Анна появилась в его жизни неожиданно, и он, конечно, не узнал ее. Она приехала в Москву в 92-м году, разыскала его через паспортный стол и потребовала деньги. Много денег. Так начался этот унизительный и мучительный шантаж, которому, казалось, не было конца.

Ромих переправлял деньги и продукты, с которыми в С. всегда было трудно, через знакомую проводницу, чтобы ни одна душа (он никогда не доверял почте) не узнала об этом. И так бы все и шло дальше – эти сплошные посылки, нервотрепка и страх перед разоблачением, – если бы Анна не позвонила ему в Москву прямо накануне его свадьбы с Бертой. Анна потребовала, чтобы он приехал в С. и помог ей купить квартиру в центре города. И он поехал…

* * *

– Ты опять не спишь, Илья? – Берта приподнялась на локте и посмотрела на лежащего с открытыми глазами Илью. – Может, расскажешь, что с тобой? Это как-то связано с Храмовым или Журавлевым?

– Нет, это связано только со мной, но я пока не готов к разговору…

Он даже не повернул головы, чтобы не встретиться с ней взглядом. Что же произошло, что случилось, почему ему вдруг потребовалось признаться ей во всем? Откуда это дикое и совершенно нелепое желание? Ведь никому от этого не станет легче. Абсолютно. Тем более что уже ничего не исправишь.

Но если бы он этого не сделал, то Берта не вышла бы за него замуж. Больше того: у него вообще не было бы личной жизни. Да и дело свое он бы потерял…

– Тогда давай спать. Утро вечера мудренее… Думаешь, мне легко? Хоть мы и отдали целую кучу денег, но покой на них все равно не купишь… – Она вздохнула и, уткнувшись Илье в плечо, тихонько заскулила.

* * *

«Первое, что я почувствовала, проснувшись или очнувшись, был запах. Нет, пожалуй, не запах, а аромат, и я узнала его. Это был „JEAN PATOU“, нежные духи, так обожаемые ею… Быть может, поэтому я и не удивилась, когда, открыв глаза, увидела перед собой ЕЕ лицо.

Кто бы мог подумать, что она могла так измениться, так удивительно преобразиться… До неузнаваемости, до скрежета моих зубов, до хруста моих костей, до яда, моего собственного яда, которым я чуть не захлебнулась, когда увидела ее.

– Наконец-то очнулась…

Мне показалось, что она стала выше и тоньше, но вполне вероятно, что это был просто обман зрения: ведь я лежала…

Кругом было много солнца и свежего воздуха… Я находилась в огромной спальне, причем настолько просторной, что в ней при желании можно было бы кататься на велосипеде.
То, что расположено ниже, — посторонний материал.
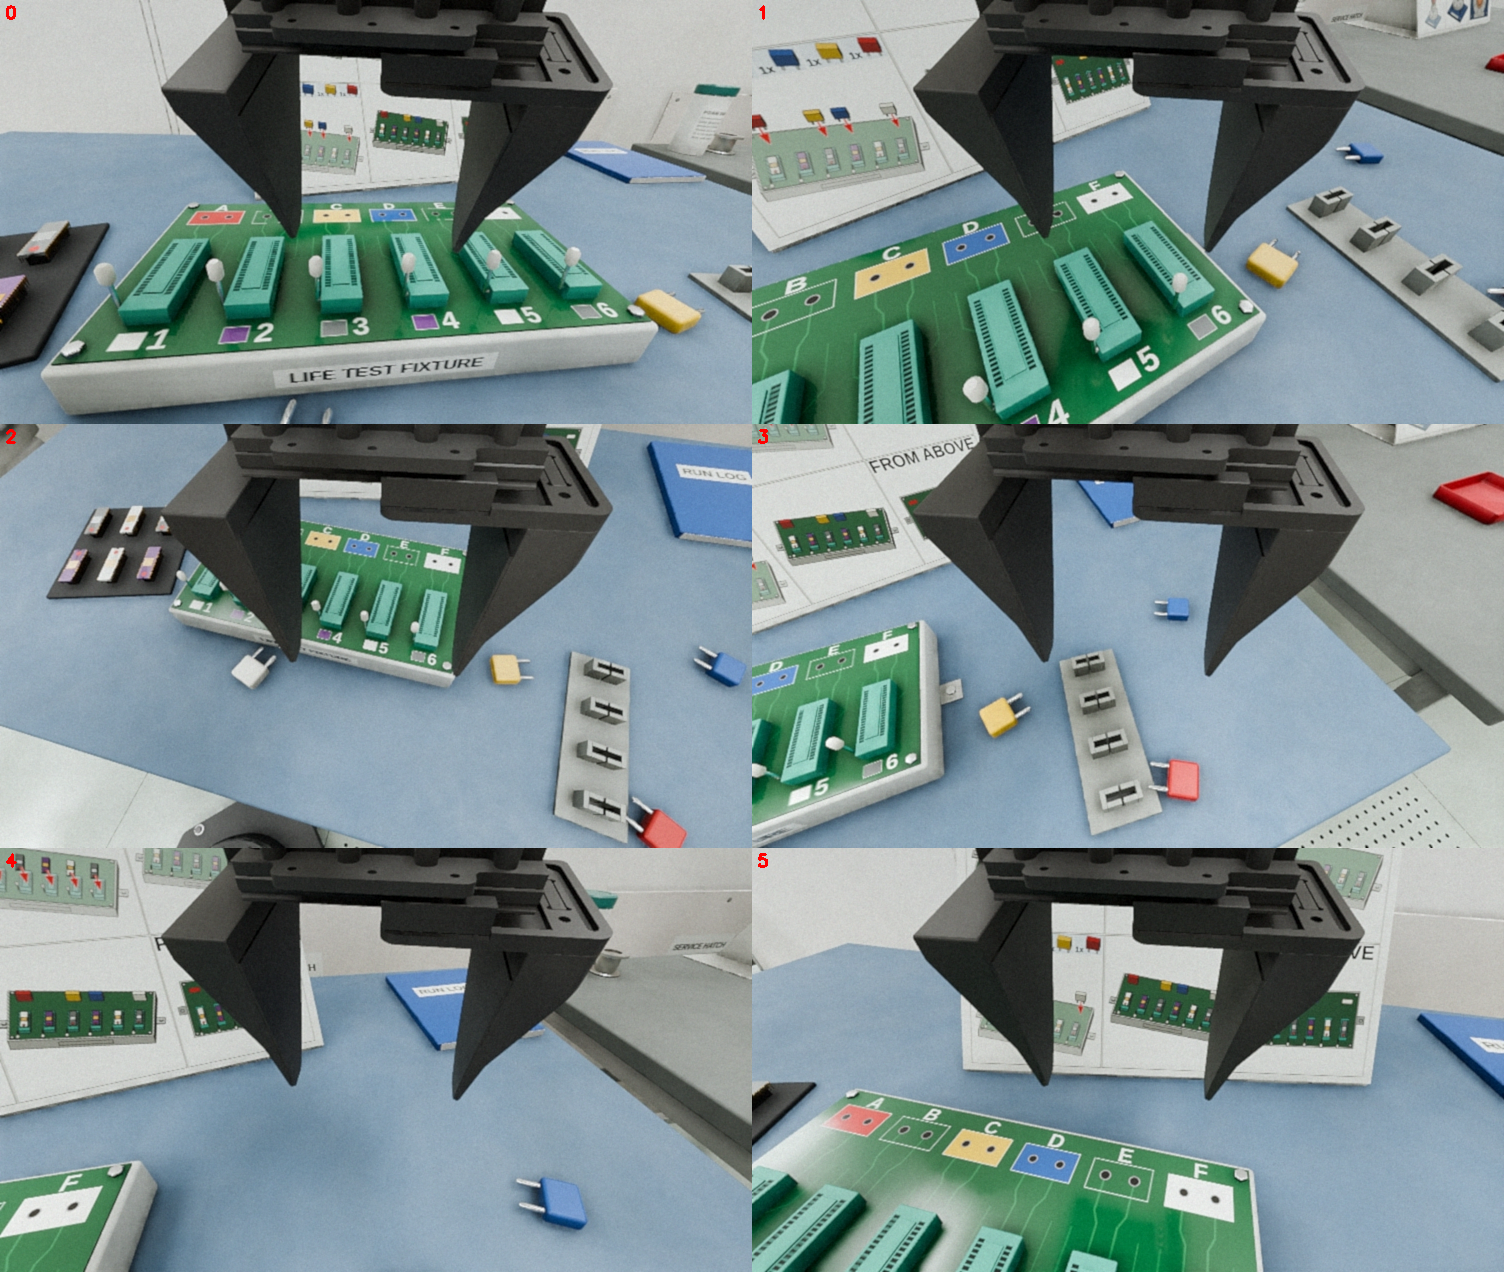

Французские окна впускали в этот теплый и чистый мир солнечные лучи, льющиеся из-за прозрачных стекол, в которых застыли зимние пейзажи: заснеженные ели, голубое с белым небо, сверкающие сугробы…

Мила стояла передо мной в розовых байковых брюках, белом с розовыми же оленями на груди свитере и лыжной белой шапочке, надвинутой на лоб… Вьющиеся светлые волосы свободно падали на плечи и струились почти до пояса…

– Ну что, сестричка, мать твою, доброе утро… – Она улыбнулась, показывая прекрасные зубы.

Она выглядела потрясающе! А мое тело, которого я вообще не чувствовала, предало меня. Оно служило мне, что называется, верой и правдой до тех пор, пока все его энергетические резервы не были исчерпаны. До мышцы, до сосудика, до лейкоцита…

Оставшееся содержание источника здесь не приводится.